Décadas atrás, salvo en ambientes muy intelectuales y círculos de imaginación reducidos, nadie ponía en duda que “la historia es maestra de la vida”. La historia, se pensaba, como depositaria de la gran experiencia humana, encierra en sí un rico depósito de luces y sombras capaces de darnos a conocer el pasado de la humanidad, de ayudarnos a entender un presente, siempre revuelto y convulso, y de orientar pedagógicamente nuestros pasos hacia el futuro. La historia es maestra de la vida.
En este contexto, los ancianos y ancianas, por el mero hecho de haber vivido una historia larga, estaban en condiciones de aportar un caudal de sabiduría útil y beneficioso para la formación de las nuevas generaciones. El anciano Sheila, entre los indios cuna —Islas de San Blas en Panamá— podía repetir ante la asamblea varias veces en la semana la génesis y hazañas de la tribu en el pasado que explican su situación actual y son garantía de supervivencia en el futuro. Además de jefe político, el Sheila es memoria viva de la experiencia colectiva que se transmite, de forma oral, de generación en generación.
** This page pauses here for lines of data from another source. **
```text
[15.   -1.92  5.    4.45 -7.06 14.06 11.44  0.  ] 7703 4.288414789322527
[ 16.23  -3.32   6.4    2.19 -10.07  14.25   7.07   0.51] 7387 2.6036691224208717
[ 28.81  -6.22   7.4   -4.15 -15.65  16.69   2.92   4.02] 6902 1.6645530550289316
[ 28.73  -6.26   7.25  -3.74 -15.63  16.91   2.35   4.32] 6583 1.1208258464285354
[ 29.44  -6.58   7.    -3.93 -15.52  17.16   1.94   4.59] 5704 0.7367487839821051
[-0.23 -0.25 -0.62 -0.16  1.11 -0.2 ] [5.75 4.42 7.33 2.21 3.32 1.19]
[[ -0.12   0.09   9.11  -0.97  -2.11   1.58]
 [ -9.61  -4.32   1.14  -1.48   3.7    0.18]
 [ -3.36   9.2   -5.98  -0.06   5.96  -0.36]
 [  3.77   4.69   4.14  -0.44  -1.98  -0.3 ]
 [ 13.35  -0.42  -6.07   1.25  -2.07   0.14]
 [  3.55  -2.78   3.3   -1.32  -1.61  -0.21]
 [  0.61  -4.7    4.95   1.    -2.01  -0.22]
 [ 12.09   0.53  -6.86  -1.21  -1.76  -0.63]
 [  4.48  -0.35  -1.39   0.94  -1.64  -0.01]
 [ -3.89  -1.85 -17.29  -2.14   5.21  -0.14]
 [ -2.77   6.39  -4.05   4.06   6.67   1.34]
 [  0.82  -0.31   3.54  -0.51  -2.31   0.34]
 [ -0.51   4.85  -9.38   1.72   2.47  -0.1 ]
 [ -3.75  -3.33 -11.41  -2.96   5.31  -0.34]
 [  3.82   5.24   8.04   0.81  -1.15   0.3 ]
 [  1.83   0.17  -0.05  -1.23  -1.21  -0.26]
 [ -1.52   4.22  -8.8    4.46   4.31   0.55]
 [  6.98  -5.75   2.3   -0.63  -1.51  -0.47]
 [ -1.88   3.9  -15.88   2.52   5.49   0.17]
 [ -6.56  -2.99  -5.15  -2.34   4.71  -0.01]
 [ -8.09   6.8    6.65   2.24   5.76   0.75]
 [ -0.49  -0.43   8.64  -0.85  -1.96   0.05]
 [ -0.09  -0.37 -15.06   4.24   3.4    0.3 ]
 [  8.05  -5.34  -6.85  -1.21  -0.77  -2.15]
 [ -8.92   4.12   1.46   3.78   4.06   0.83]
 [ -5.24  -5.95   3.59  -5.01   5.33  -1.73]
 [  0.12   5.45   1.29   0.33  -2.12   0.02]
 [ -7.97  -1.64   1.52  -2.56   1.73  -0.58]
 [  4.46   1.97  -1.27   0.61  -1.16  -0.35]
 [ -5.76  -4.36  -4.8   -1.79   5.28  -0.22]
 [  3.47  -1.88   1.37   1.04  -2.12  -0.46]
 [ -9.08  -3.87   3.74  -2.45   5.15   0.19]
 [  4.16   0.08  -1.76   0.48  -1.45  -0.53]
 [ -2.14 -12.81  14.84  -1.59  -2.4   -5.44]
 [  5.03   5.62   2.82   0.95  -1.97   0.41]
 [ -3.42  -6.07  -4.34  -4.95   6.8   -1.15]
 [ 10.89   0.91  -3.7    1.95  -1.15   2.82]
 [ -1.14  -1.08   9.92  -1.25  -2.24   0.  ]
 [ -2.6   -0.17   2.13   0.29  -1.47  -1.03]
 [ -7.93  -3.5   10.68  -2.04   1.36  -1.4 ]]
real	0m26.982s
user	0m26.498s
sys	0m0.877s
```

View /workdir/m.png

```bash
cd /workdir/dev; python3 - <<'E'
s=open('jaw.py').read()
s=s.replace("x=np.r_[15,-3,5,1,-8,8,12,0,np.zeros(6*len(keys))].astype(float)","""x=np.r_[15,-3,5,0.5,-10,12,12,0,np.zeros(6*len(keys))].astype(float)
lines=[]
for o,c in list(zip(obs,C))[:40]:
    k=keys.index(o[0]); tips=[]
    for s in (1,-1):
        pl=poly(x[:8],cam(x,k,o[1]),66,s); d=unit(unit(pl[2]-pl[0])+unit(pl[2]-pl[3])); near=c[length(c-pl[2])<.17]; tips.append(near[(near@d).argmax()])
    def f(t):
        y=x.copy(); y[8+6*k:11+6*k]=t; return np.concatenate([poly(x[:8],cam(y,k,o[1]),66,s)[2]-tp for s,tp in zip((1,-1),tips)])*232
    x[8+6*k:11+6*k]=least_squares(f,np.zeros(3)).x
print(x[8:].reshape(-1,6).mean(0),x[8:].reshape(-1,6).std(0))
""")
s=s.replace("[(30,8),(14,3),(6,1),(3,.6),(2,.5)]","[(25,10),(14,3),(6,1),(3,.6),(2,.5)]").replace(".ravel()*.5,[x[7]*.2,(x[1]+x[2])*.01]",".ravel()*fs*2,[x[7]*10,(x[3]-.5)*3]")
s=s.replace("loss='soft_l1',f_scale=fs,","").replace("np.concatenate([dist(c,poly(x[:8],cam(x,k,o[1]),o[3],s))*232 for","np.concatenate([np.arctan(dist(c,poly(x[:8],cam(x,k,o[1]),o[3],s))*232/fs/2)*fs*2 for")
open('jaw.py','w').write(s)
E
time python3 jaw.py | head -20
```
Pero la historia, con el paso del tiempo, ha venido cambiando a un ritmo vertiginoso. Las mentes más creativas siempre han desbordado, como las actuales migraciones, todos los límites. Ni la ilustración ni la modernidad se sintieron a gusto con el magisterio de la historia. Tampoco en nuestro ahora, iniciada ya la era del conocimiento o “tiempo axial” (Karl Jaspers), podemos caer en la torpeza de no saber para qué nos sirve la historia. Pudiera ocurrir que se nos estuviera yendo el niño con el agua de la bañera.
Bajo el reinado de la telemática, todo se define por la instantaneidad y simultaneidad. ¿Para qué nos sirve entonces la experiencia del pasado que, por más que lo intentemos, no va a volver a repetirse? Además del interés por lo que fue y ya no es, ¿qué puede aportar a un ahora, siempre volátil y escurridizo, o a un futuro que no existe porque aún no ha llegado a ser?
Lo que son las vías para el paso rápido del tren, es la historia para el ritmo vertiginoso del tiempo: duración y suceso, continuum y volatilidad, vivencia y mecánica se asocian en la instantaneidad y simultaneidad de cada momento. Difícil separar las dos dimensiones si no es meramente en el concepto.
Ya desde el siglo IV lo advertía San Agustín en el siempre sugestivo libro de las Confesiones: “Resulta claro y evidente que ni lo futuro ni lo pasado son, y no puede decirse con propiedad que los tiempos son tres: pasado, presente y futuro. Más propiamente debiera decirse que los tiempos son tres: presente de lo pasado, presente de lo presente y presente de lo futuro. En efecto, estos tres modos son, de algún modo, en el alma y no veo otra forma de comprenderlo: el presente de lo pasado es la memoria, el presente de lo presente, la atención, el presente de lo futuro, la expectación” (Libro XI, cap. 27).
No puede ser esta mera introducción el mejor lugar para dar respuesta a estas cuestiones que han calentado la cabeza de tantas personas en la ya larga trayectoria humana. Las colaboraciones que siguen, por encima de la dificultad teórica, tienen por objeto aportar elementos para una solución práctica y realista, útil, de la historia.
Pero no deja de llamar la atención que desde Utopía, que justamente se coloca del otro lado de la historia, nos veamos obligados a hacer hoy este tipo de cuestionamientos. Por el mero hecho de existir, Utopía ya está anunciando que hay mucha realidad que no cabe en la historia. Cada punto de la historia es una encrucijada en la que ninguna de las posibilidades a nuestro alcance está determinada a ser inevitable. Ni las fijaciones geográficas, ni las biográficas, ni las económicas, ni aún las dogmáticas son definitivamente tan cerradas para no dejar siempre algún margen a la sorpresa.
Con toda legitimidad nos preguntamos en las siguientes páginas por la utilidad de la historia en nuestro ahora. Modestamente, queremos seguir la fantasía de aquellos espíritus románticos que, desde la música y la poesía, lograron romper la férrea dictadura del clasicismo para abrir las puertas a otra estética diferente.